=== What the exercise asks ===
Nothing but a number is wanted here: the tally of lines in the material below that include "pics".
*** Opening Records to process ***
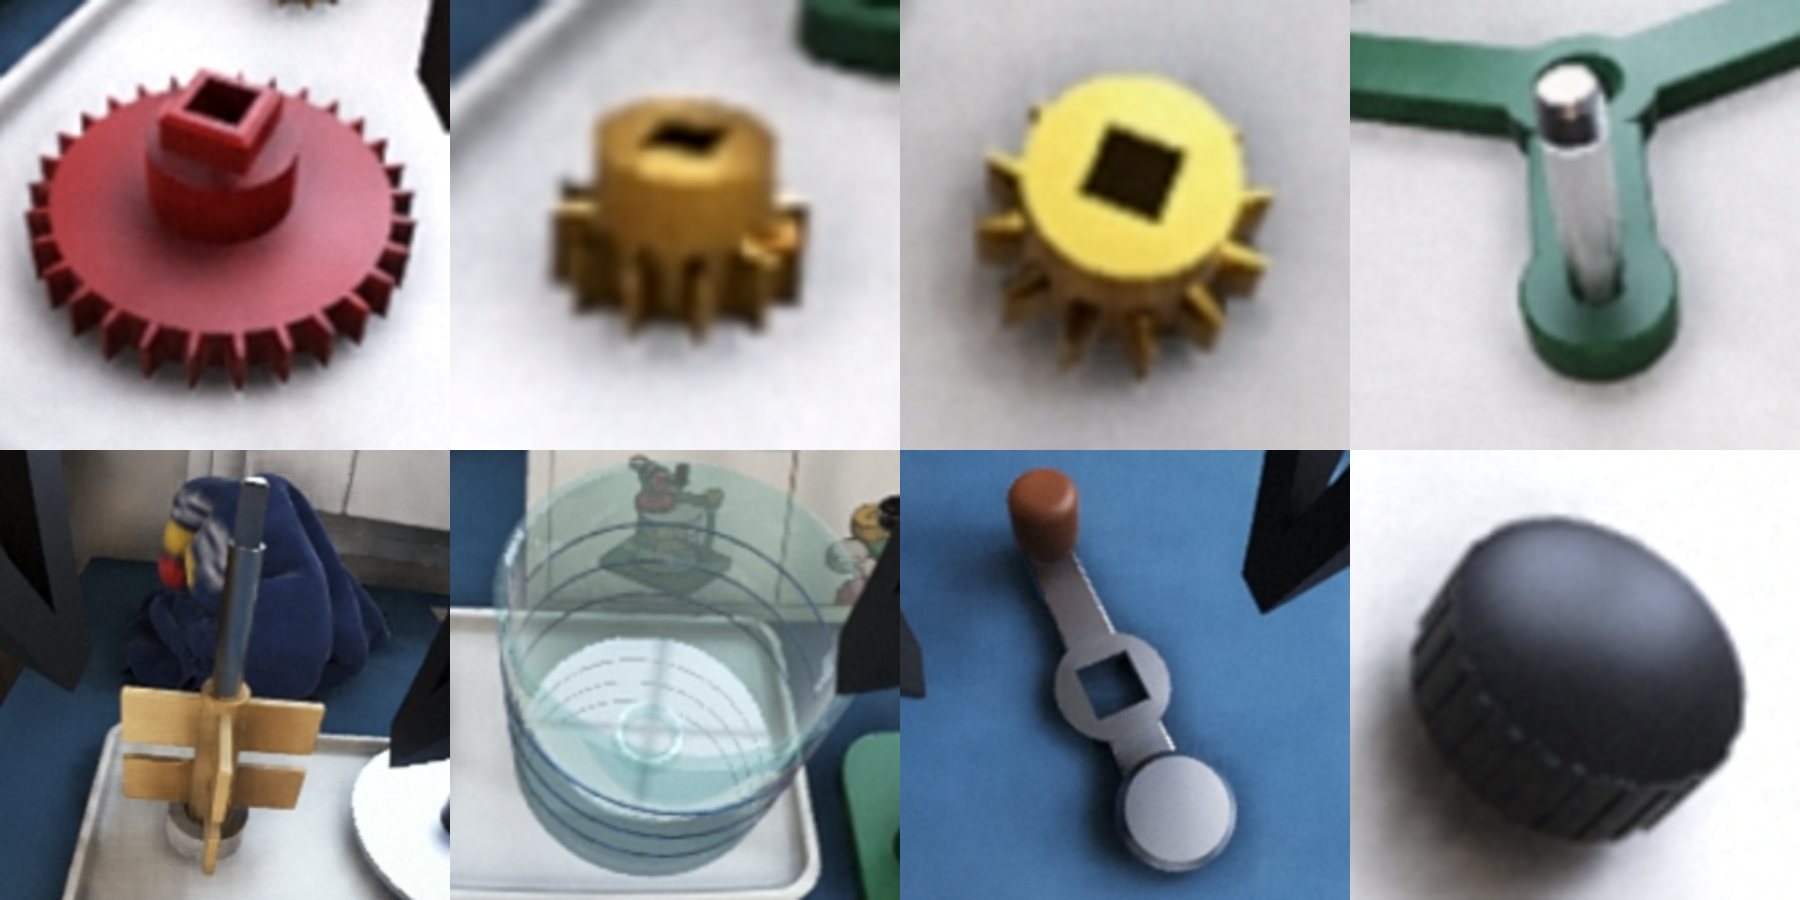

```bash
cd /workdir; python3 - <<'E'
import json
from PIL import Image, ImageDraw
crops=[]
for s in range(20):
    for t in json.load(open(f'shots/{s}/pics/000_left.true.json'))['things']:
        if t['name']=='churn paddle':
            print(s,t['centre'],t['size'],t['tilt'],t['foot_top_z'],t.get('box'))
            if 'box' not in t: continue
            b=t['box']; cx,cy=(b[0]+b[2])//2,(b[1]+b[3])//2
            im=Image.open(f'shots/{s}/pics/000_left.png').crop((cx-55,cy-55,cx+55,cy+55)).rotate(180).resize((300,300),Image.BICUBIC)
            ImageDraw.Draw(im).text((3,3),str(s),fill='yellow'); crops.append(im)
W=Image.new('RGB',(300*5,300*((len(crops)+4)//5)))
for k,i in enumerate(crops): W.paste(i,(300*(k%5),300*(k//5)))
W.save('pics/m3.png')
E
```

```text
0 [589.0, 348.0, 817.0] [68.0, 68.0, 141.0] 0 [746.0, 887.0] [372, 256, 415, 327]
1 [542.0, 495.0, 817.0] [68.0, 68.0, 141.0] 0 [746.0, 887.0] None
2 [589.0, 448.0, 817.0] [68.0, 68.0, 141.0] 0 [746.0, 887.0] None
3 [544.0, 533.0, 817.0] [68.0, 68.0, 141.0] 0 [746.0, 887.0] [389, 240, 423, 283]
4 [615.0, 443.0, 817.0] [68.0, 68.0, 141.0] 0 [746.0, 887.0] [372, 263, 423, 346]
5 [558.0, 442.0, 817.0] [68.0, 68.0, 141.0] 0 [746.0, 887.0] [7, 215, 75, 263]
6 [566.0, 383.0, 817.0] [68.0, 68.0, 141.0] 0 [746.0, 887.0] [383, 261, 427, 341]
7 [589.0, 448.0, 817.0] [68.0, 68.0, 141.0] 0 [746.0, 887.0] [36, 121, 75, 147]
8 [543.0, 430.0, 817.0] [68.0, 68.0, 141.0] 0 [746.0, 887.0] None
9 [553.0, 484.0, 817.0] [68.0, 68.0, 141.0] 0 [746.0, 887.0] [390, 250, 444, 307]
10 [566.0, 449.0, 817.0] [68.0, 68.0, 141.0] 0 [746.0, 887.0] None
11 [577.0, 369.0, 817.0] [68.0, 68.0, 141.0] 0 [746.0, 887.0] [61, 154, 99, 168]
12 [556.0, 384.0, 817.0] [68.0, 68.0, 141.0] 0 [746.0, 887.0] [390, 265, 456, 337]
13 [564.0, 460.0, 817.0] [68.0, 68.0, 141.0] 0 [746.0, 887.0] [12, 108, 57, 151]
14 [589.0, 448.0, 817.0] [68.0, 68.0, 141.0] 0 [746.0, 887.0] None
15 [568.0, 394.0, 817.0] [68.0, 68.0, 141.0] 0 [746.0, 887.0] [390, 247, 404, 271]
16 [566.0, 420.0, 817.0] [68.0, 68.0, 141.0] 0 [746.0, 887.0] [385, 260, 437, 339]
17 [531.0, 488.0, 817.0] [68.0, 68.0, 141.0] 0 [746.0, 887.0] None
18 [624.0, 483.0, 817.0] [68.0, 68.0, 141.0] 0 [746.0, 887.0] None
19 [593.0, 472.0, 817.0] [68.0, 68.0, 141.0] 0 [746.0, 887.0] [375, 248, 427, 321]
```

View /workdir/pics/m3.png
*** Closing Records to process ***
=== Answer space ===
4